The girl shook her head.

"Then I will explain. This world you are in now lies over the one you come from. It occupies the same space and time but is in a different dimension. Think of it as two big rooms with their walls pressed together on one side. There is one big doorway between the two, but there are also lots and lots of secret doors. You stumbled through one of those doors. That's how you came here. The bits of your world that look funny are really bits of ours, and the same is true here. But most people can't just slip through like you did. You must really want to come to fit through."

"What does being in a different dimension mean? What's different?"

Guinevere looked impressed. "Some things that are stories in your world are real in this one. Dragons, for instance, and unicorns. They are real creatures here, like bears and wolves. And some basic laws of your universe are more like suggestions here. They can be broken by some special people. But those skills are dangerous and rather discouraged. They brought this catastrophe on us in the first place. We used to be part of your world, many hundreds of years ago, but those people messed about with space and sent us into a sort of bubble universe. At least, that's what the scientists say. All I personally know is that the whole land slept for hundreds of years. Think of it. Every living creature asleep for centuries. And then a few years ago we all began to wake, and some of the dead began to return. In a good way," she added quickly, with a little laugh in her voice. "Not like zombies. Like they had been before."

"Why did you wake up?"

"We don't know. We're still finding sleeping villages. That's what Leon and Percival were doing when they found you." She hesitated. "I know that stories are discouraged in your world, but did you ever hear the tale of King Arthur?"

The girl looked blank.

"The Sword in the Stone?" Guinevere tried.

The girl nodded. "The king who got a sword out of a rock and won a battle and then died and is waiting for the next big battle?"

"That's the one. This is his kingdom. It's called Camelot. His name is Arthur Pendragon. I'm the Queen."

A little smile touched the girl's mouth. "You're awfully nice for a queen. I thought they were supposed to be above the people."

"Not queens like me," said Guinevere firmly, smiling too. "So if you want to stay here - " She left the sentence hanging.

The girl thought about it for a few seconds, then nodded.

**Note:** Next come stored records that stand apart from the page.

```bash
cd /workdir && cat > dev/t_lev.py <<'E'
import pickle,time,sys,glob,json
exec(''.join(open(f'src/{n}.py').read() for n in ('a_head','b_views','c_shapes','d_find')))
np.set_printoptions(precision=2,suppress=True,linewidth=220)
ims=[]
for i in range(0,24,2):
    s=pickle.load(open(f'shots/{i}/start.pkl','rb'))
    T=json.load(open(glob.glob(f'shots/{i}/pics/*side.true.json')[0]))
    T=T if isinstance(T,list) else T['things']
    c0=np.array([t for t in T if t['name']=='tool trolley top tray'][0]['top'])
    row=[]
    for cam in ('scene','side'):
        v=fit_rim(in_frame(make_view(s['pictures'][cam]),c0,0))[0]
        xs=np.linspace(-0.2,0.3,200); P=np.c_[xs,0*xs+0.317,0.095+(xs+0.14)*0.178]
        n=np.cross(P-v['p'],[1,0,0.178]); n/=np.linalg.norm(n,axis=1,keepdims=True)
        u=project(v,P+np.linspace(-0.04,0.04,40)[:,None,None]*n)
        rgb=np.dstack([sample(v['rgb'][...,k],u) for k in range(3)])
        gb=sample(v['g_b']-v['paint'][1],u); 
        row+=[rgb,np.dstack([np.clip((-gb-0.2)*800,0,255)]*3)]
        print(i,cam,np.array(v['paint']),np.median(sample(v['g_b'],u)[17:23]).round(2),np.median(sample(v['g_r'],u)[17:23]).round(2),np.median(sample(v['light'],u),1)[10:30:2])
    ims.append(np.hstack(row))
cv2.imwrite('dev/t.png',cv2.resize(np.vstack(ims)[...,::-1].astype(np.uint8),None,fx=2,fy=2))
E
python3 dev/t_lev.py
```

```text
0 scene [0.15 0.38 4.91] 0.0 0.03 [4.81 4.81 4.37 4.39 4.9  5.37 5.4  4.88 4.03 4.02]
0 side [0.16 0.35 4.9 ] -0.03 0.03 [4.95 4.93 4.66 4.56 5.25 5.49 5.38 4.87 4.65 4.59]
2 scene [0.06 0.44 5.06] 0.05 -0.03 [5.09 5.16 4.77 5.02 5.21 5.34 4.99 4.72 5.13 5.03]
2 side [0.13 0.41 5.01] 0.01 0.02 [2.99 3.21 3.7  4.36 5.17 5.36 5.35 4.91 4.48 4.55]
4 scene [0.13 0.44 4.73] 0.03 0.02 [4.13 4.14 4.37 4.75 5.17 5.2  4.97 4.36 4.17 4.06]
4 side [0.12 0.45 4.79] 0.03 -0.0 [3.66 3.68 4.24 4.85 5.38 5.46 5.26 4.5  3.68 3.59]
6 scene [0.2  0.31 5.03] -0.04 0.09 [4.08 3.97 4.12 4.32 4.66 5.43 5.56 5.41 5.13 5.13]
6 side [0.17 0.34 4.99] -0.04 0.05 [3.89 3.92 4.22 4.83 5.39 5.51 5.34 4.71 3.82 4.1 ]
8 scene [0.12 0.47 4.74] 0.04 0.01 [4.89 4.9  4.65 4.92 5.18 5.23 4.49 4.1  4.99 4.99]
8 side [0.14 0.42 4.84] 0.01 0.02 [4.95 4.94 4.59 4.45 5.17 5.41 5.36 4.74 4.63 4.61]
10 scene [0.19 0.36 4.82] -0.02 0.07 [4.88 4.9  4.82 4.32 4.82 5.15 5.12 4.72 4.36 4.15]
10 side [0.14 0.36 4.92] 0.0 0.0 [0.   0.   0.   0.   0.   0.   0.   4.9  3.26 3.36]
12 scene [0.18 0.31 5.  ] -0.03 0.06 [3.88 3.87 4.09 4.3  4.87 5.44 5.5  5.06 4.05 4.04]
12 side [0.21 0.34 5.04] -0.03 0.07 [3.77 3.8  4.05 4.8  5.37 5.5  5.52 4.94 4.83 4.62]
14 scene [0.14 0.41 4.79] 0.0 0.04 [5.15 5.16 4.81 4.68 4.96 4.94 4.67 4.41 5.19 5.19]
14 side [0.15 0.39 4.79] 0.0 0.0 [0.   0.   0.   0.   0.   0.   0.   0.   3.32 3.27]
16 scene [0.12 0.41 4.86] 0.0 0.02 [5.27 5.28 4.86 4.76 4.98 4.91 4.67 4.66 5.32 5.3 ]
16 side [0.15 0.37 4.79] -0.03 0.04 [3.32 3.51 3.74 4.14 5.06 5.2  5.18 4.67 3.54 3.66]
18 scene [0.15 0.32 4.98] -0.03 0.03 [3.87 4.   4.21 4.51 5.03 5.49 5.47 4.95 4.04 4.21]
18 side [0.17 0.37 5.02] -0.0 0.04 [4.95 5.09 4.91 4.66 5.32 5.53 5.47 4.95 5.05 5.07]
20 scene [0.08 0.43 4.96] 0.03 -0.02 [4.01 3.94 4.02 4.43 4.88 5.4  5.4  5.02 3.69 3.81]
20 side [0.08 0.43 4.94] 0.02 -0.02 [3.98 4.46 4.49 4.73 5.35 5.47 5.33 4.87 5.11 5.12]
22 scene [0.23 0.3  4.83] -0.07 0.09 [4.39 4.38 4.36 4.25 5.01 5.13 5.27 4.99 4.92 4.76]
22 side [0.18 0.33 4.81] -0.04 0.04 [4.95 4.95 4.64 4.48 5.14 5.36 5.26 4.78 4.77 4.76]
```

"You will have to fit in, and work for your keep. We are at war, after all."

"With whom?"

"With your world. They view us as a threat. They don't know we exist, but they still attack us." She got up. "When Alice says you can walk, you will go talk to the King. He will help you find a place to live and a job, and you will be given a citizenship here." She smiled again and left.

0000

The girl gained strength quickly. Three days after the Queen visited her, she was able to limp around her little room. She spent most of her days after that sitting by the window looking out over the town.

She was in a big stone building, apparently. A real castle. And below it and all around it was a town. There were other towns in the country, but this one was the most important. It was where the King and Queen lived. And there were knights, real ones that wore metal armor and rode horses.

The girl was thrilled.

The castle was very old, but they had been taking pains to adapt technology from her world to it. Running water was one of their favorite inventions, and so were closed stoves. But the King did not allow electricity in his lands. The girl approved. If they had that, then the Monitors could listen to the thoughts of anyone with a portal. And she did not want that.

She could feel it cold against the back of her spine. She wished she could tear it out, but it was impossible for her to reach it and she didn't know how. She barely remembered life without it. She had been five when it was put in. From the age of six she had been able to link her mind directly into other peoples', and into the humming web of the Internet. She had become so adept at manipulating the interface that she had been the youngest person ever to be trained as a Monitor. And that was where the trouble had started.

Alice knocked gently on the door and came in. "Are you ready, child? Good." She looked the girl over one last time and led her to the door. She was going to see the King.